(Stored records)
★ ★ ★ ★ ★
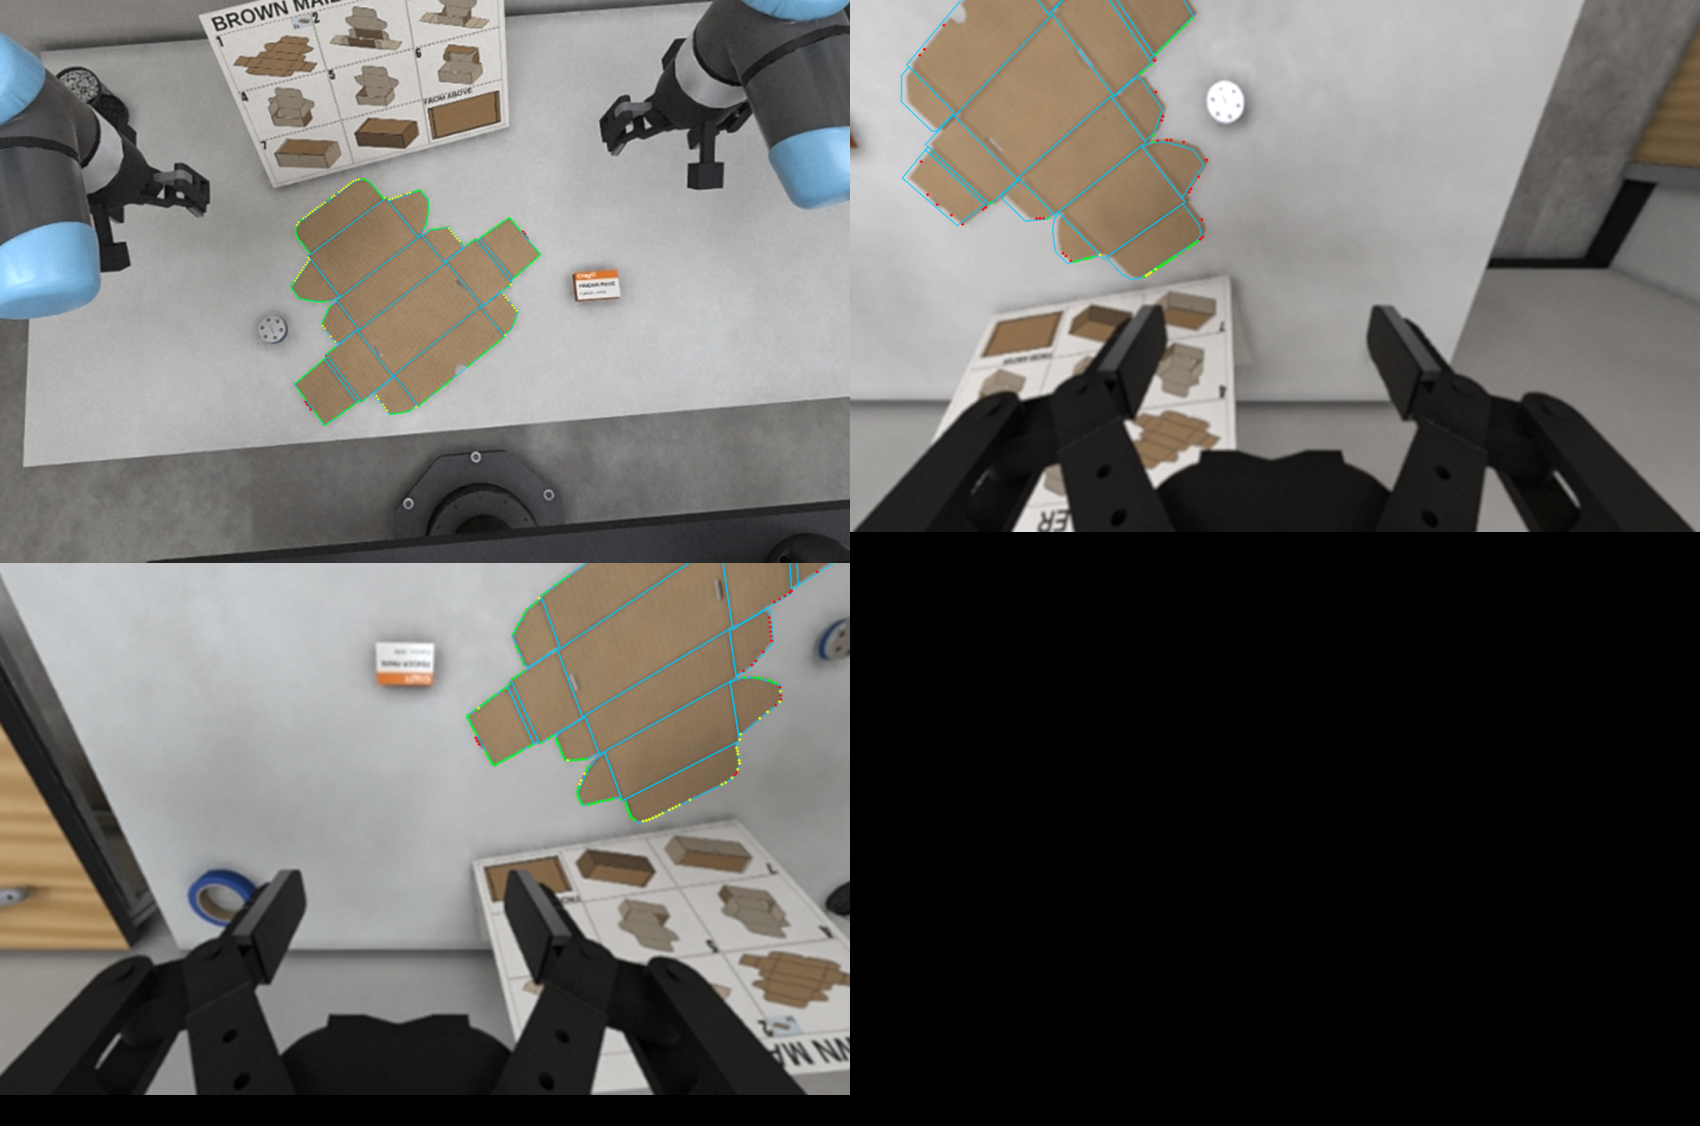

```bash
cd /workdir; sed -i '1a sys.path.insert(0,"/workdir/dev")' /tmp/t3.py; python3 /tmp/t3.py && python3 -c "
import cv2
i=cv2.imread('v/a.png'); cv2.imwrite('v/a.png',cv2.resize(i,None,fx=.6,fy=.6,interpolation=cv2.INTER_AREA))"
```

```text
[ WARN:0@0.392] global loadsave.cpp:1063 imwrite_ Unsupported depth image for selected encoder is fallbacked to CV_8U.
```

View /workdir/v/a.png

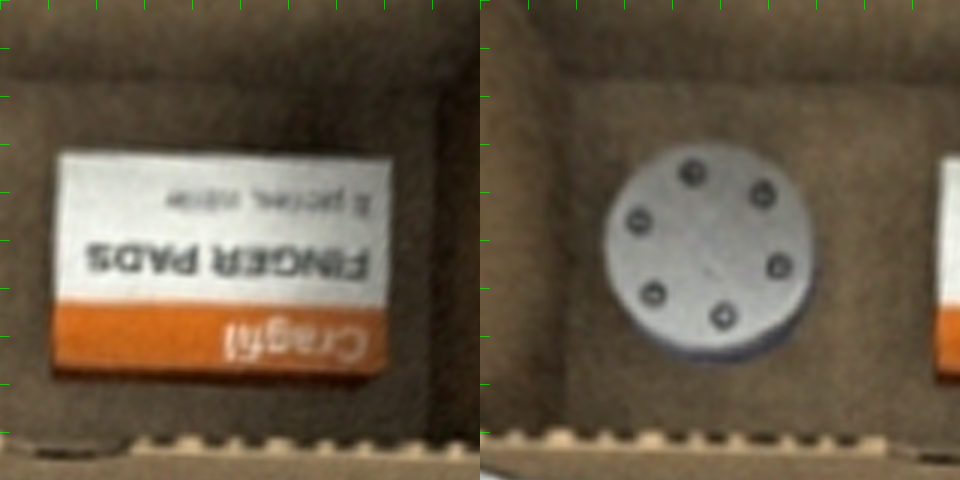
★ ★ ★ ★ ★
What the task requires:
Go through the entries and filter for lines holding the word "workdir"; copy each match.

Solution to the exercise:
cd /workdir; sed -i '1a sys.path.insert(0,"/workdir/dev")' /tmp/t3.py; python3 /tmp/t3.py && python3 -c "
View /workdir/v/a.png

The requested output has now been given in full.